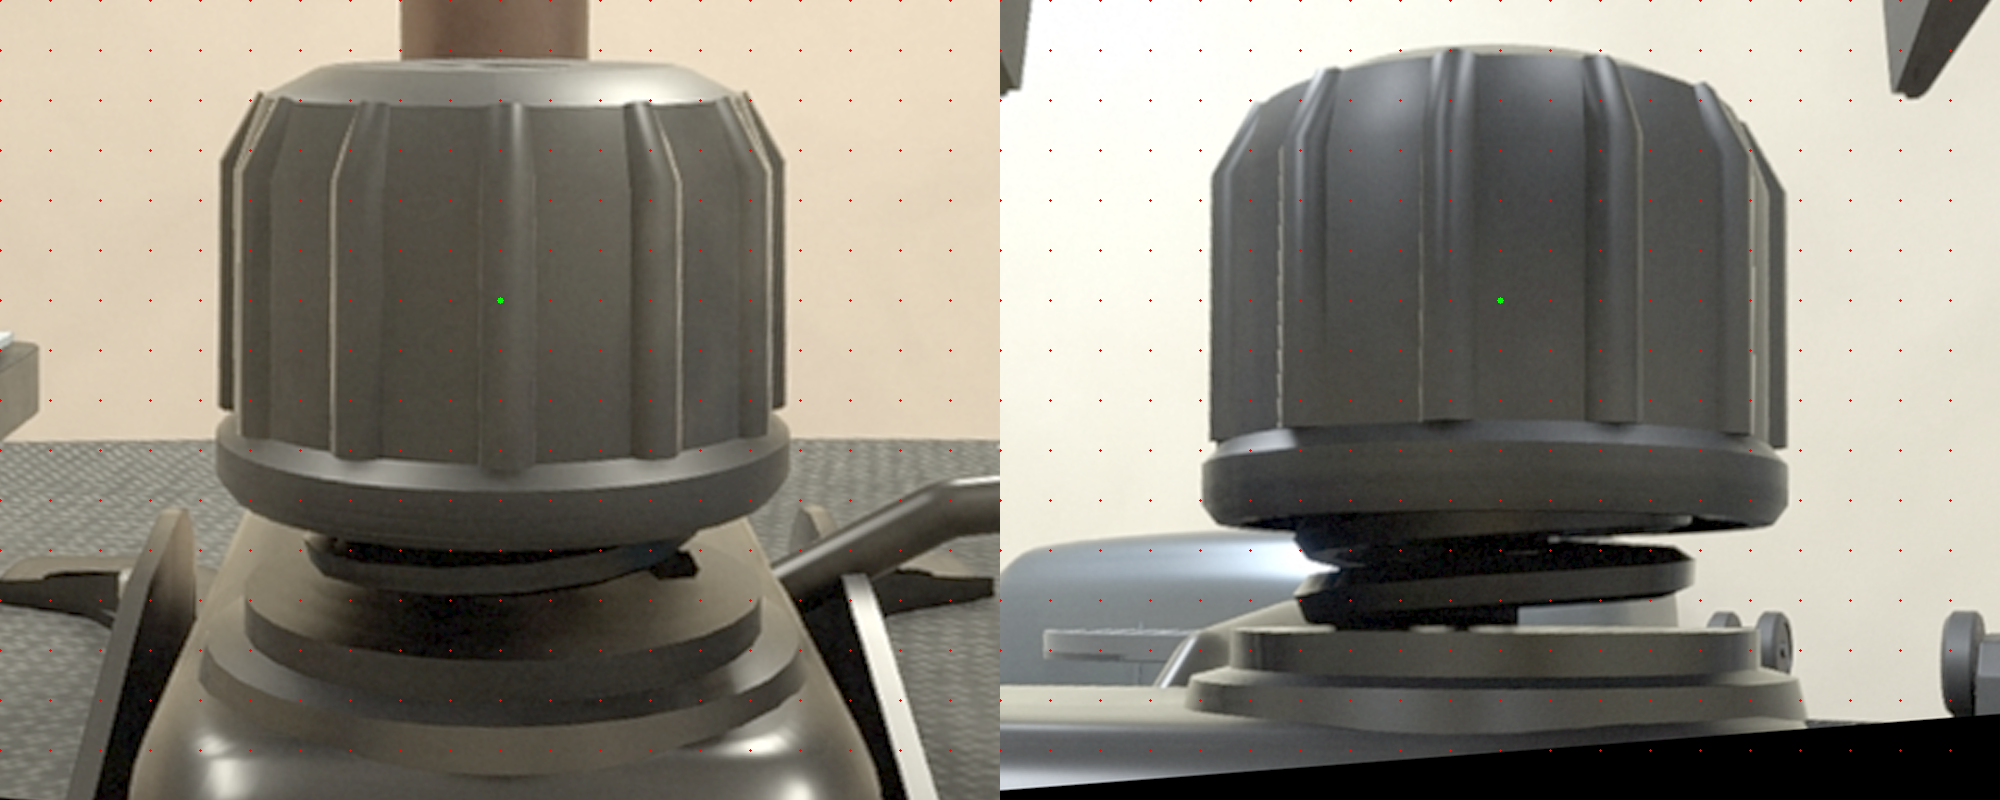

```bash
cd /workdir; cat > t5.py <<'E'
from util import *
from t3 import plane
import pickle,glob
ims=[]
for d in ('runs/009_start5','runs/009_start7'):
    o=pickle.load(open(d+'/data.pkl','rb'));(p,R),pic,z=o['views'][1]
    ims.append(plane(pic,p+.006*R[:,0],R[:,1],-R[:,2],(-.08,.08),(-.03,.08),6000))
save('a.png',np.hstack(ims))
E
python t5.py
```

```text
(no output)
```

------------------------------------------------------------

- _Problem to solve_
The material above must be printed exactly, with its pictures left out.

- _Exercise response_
```bash
cd /workdir; cat > t5.py <<'E'
from util import *
from t3 import plane
import pickle,glob
ims=[]
for d in ('runs/009_start5','runs/009_start7'):
    o=pickle.load(open(d+'/data.pkl','rb'));(p,R),pic,z=o['views'][1]
    ims.append(plane(pic,p+.006*R[:,0],R[:,1],-R[:,2],(-.08,.08),(-.03,.08),6000))
save('a.png',np.hstack(ims))
E
python t5.py
```

```text
(no output)
```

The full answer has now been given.